I can't tell you how often during my eBay time I've been troubleshooting
end-to-end packetloss between hosts in two datacenters where there were at least
10 or more layers of up to 16 way ECMP between them. Having a record of which
path is being taken by a packet is very helpful to determine the one with a crappy
transceiver.

> or how possible it would be to implement,

That work is already underway, albeit not specifically for MPLS. For example,
I've worked with an experimental version of In-Band Network Telemetry (INT)
as described in this draft: https://tools.ietf.org/html/draft-kumar-ippm-ifa-02

I even demonstrated a very basic implementatoin during SuperCompute 19 in Denver
last year. Most people who were interested in the demo were academics however,
probably because it wasn't a real networking event.

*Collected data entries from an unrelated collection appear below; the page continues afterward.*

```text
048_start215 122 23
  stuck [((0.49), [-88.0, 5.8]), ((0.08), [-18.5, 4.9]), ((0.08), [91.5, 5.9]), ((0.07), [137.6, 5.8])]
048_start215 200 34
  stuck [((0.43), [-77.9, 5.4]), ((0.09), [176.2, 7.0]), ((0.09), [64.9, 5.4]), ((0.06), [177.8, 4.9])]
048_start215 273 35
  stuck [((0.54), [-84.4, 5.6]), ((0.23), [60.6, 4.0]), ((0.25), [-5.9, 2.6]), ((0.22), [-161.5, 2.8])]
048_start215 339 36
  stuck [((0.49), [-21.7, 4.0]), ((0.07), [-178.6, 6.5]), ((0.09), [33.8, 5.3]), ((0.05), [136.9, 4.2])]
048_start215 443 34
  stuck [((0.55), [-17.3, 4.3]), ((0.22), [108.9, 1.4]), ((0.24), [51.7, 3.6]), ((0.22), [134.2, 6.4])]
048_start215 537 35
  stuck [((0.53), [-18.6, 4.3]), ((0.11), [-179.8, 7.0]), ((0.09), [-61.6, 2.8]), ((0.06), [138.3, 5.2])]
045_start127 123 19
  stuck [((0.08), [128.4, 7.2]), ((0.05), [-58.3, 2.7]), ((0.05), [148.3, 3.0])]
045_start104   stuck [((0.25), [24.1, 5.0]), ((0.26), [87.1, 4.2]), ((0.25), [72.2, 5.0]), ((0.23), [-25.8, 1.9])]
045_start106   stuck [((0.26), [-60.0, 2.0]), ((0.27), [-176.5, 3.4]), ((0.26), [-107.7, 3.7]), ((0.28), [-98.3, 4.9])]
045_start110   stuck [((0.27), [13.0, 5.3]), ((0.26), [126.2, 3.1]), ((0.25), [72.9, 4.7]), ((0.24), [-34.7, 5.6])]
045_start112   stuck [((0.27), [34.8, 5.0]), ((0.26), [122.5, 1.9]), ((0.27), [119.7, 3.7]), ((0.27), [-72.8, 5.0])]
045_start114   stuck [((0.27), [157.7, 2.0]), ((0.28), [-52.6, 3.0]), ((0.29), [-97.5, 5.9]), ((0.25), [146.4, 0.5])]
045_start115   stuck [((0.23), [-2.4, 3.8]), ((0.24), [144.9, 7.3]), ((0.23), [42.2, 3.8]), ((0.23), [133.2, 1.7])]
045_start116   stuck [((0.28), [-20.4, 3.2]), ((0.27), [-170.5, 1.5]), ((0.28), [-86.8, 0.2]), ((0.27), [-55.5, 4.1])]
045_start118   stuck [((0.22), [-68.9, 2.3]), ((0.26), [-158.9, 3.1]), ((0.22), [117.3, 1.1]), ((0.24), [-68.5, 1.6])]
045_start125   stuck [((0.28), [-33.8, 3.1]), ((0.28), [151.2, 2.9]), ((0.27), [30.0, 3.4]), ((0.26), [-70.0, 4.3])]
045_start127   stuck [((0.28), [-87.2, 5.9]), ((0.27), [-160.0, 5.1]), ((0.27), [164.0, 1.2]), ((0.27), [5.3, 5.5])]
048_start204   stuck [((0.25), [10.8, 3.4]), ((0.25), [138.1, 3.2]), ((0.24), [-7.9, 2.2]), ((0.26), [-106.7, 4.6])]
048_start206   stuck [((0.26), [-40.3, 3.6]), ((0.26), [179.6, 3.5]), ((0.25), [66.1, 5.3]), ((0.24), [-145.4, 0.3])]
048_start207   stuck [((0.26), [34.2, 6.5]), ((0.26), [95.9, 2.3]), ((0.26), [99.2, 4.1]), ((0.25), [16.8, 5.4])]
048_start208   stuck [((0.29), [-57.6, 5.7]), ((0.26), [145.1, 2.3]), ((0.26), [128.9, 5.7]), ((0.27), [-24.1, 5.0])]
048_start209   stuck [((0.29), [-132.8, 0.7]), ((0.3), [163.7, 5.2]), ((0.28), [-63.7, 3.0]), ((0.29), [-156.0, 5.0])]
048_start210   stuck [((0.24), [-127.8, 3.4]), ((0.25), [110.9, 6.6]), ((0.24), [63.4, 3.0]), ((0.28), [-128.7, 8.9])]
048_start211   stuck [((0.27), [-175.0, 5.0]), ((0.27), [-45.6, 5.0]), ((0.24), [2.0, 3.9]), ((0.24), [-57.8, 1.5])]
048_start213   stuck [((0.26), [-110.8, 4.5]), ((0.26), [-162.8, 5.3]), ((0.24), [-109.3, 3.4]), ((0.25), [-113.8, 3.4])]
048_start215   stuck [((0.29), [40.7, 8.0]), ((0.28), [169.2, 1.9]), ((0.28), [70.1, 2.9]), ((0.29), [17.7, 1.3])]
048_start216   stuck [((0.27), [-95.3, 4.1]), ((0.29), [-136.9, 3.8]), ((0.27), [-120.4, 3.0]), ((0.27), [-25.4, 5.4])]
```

Note that there are several caveats that come with this draft and previous
versions, and that it is still very much work in progress. But the potential is
huge, at least in the DC.

> especially for inter-domain traffic.

That's a different story, but not entirely impossible. A probe packet can
be sent across AS borders, and as long as the two NOCs are cooperating, the
entire path can be reconstructed.

Thanks,

Sabri
Re: Devil's Advocate - Segment Routing, Why? [ In reply to ]
> On Jun 20, 2020, at 2:27 PM, Mark Tinka <mark.tinka@seacom.mu> wrote:
>
>
>
> On 20/Jun/20 00:41, Anoop Ghanwani wrote:
>
>> One of the advantages cited for SRv6 over MPLS is that the packet contains a record of where it has been.
>
> I can't see how advantageous that is, or how possible it would be to implement, especially for inter-domain traffic.
>
> Mark.
>

Since the packet is essentially source-routed, and the labels aren’t popped off the way they are in MPLS, but preserved in the hop by hop headers (AIUI), the implementation isn’t particularly difficult.